エア フォース 1の歴史
Department of Nike Archives
Nikeが誇るベストセラーシューズ誕生までのストーリーをご紹介。
AF1が登場する以前のバスケットボールシューズは、とてもシンプルな造りをしていた。 選手たちは、コンクリートに着地したときの衝撃を和らげるために、3~4足、場合によっては5足ものソックスを履くことが普通になっていた。
そこで、よりサポート性の高いシューズを作るため、エア フォース 1のデザイナーであるブルース・キルゴアがヒントにしたのが、アプローチという名のNikeのハイキングブーツだ。 ハイキングは激しい上下運動を伴うため、アプローチではかかとを低めにして、アキレス腱への圧迫を和らげていた。 キルゴアが、そのコンセプトをバスケットボール選手にも応用したのは理にかなっている。
1982年10月下旬のAF1の発売にあたり、Nikeは、このシューズは標準的なシューズよりも衝撃を和らげる機能が30%向上し、弾力性は20%高くなったと発表した。 コートで履いた選手は、AF1の虜になった。
80年代初頭の印刷広告では、空を飛ぶエア フォース 1 シューズを登場させ、選手の飛躍をサポートするためにデザインされた抜群に快適なAir Soleユニットを、断面を見せて紹介している。

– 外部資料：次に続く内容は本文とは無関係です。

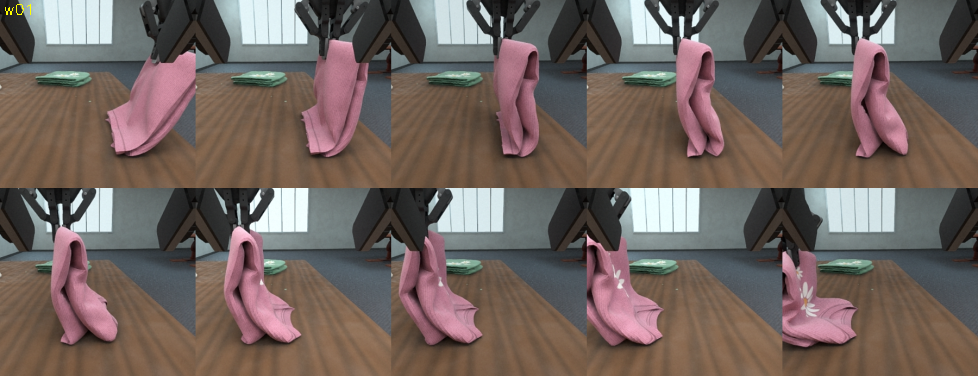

1985年には、このシューズはライフスタイルウェアとしても活躍し始める。 1985年後半から、エア フォース 1はコルテッツとともに「今月のシューズ」プログラムで、数量限定で販売された。このプログラムでは、一部の店舗が数量限定で販売するカラーが、瞬く間に売り切れになった。 販売する店舗は厳選され、シューズとブランドはストリートからの信頼を獲得した。 「Shoe of the Month Club(今月のシューズ)」クラブでは、基本的に冬季はハイカット、暖かい季節はローカットが採用されていた。
では、AF1は80年代から90年代にかけてほとんど変化がなかったにもかかわらず、なぜこれほどまでに世間の注目を集め続けたのだろうか? それは、マーケティングが効果的で、何より製品が優れていたからだ。 Nikeは、初期の数少ない広告でシューズを紹介しただけで、あとはストリートでのクチコミに任せた。
コレクターが火付け役となった熱狂がさらに高まるなか、Nikeはアーティストやファッションに敏感な人物とのコラボレーションにより、レーザーエッチングからクロコダイルスキン風の仕上げまで、あらゆるデザインの新しいコレクションを提供した。
AF1は、Nike史上最も売れているシューズだ。 1980年代にバスケットボールの人気が高まり、ヒップホップがブームを巻き起こすと、バスケットボールとヒップホップは切り離せない関係になっていった。 バスケットボールプレーヤーからも、そうでない人からも人気を集め、コレクションされてきたこのシューズが、今日の「スニーカーマニア」として知られるカルチャーを築き上げたのだ。